Plumeri told the Financial Times he was “astounded” corporate insurance buyers tolerate practices he said create a clear conflict of interest.

John Phelps, the new president of RIMS – the society of global risk managers that represents corporate insurance buyers – has also spoken out.

“Brokers are starting to accept them again. The brokers can engage in this conflict of interest legally … it’s an increasing concern,” he said.

Insurers pay contingent commissions to brokers based on the volume or profitability of business placed with them.

In 2004, former New York attorney-general Eliot Spitzer led an attack on the contingent commission practices in the US, forcing some of the major brokers to stop accepting them.

Regulators agreed to relax the terms for the major brokers in 2010, however.

“Clients don’t seem to be rising up and yelling foul over these practices,” Plumeri said. “It blows my mind.

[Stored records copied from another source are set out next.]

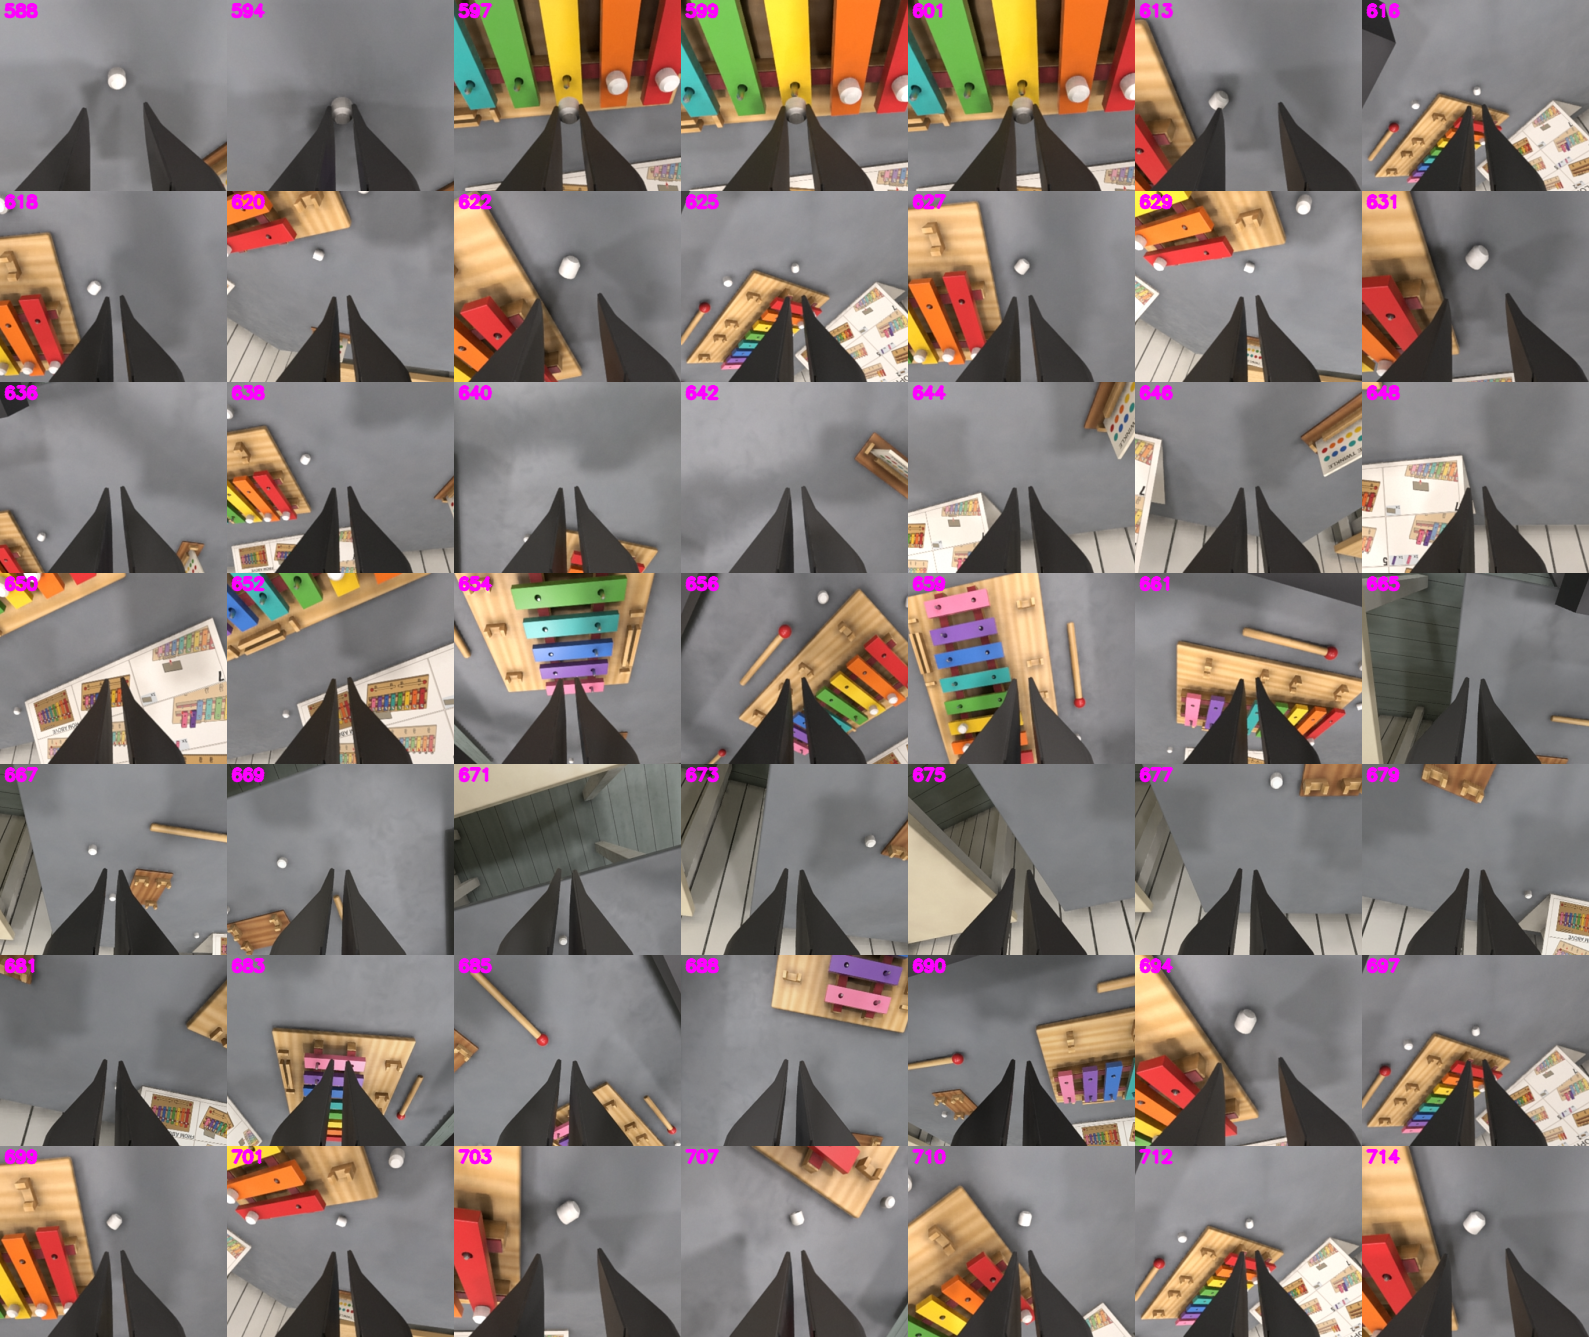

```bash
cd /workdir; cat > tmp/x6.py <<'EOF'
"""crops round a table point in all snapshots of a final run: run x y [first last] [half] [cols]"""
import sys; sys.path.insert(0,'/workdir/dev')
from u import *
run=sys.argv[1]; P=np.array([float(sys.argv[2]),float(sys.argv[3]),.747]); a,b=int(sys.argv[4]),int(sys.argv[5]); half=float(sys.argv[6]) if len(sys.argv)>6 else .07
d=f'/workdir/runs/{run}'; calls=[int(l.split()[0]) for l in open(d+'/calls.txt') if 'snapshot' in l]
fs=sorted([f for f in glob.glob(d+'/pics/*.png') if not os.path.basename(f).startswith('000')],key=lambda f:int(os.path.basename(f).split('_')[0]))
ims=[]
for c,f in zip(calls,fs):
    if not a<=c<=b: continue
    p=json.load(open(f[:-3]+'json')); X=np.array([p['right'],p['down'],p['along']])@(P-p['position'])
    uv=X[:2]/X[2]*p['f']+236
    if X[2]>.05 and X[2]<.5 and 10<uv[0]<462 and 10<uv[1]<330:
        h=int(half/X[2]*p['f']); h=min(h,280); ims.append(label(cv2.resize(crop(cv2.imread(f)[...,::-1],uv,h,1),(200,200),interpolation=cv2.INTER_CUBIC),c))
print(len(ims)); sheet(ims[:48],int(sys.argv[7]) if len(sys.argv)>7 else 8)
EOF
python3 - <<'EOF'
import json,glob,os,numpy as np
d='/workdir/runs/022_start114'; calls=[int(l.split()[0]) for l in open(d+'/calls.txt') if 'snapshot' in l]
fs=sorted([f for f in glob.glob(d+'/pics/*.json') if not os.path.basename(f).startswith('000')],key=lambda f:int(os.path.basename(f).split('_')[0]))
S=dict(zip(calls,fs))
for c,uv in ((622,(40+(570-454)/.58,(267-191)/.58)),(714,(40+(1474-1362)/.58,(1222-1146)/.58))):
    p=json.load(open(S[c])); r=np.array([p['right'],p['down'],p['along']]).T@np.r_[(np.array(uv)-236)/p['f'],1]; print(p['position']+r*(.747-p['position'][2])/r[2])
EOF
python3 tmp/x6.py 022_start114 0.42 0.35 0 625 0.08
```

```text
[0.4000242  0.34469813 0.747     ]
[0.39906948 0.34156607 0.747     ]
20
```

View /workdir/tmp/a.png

“The whole industry can now accept contingent compensation as long as you tell clients that you take them – without necessarily enumerating exactly how much that is. I think that is crazy.”

“[Brokers] are getting paid if an insurance company makes more money, and the way you can make more money is if they don’t pay a claim. And your whole idea [as a broker] is to get your client’s claim paid. That’s a conflict – and it’s legal.”

Out of Willis’s global broking rivals, he told the FT: “Marsh does it, Aon does it.”

In response, Aon said: “Our view on transparency and best value for price in the industry is well known. Contingent commissions are not and never have been an important part of our business strategy.”

Marsh said: “Clients care a great deal about the level of transparency and disclosure around their broker’s remuneration, and Marsh believes it leads the industry in these areas. We provide details of how we are paid so that clients can make fully informed insurance-purchasing decisions.”

Last year, Willis began accepting contingent commissions for employee benefits business in the US. The broker argued it had to do so to remain competitive.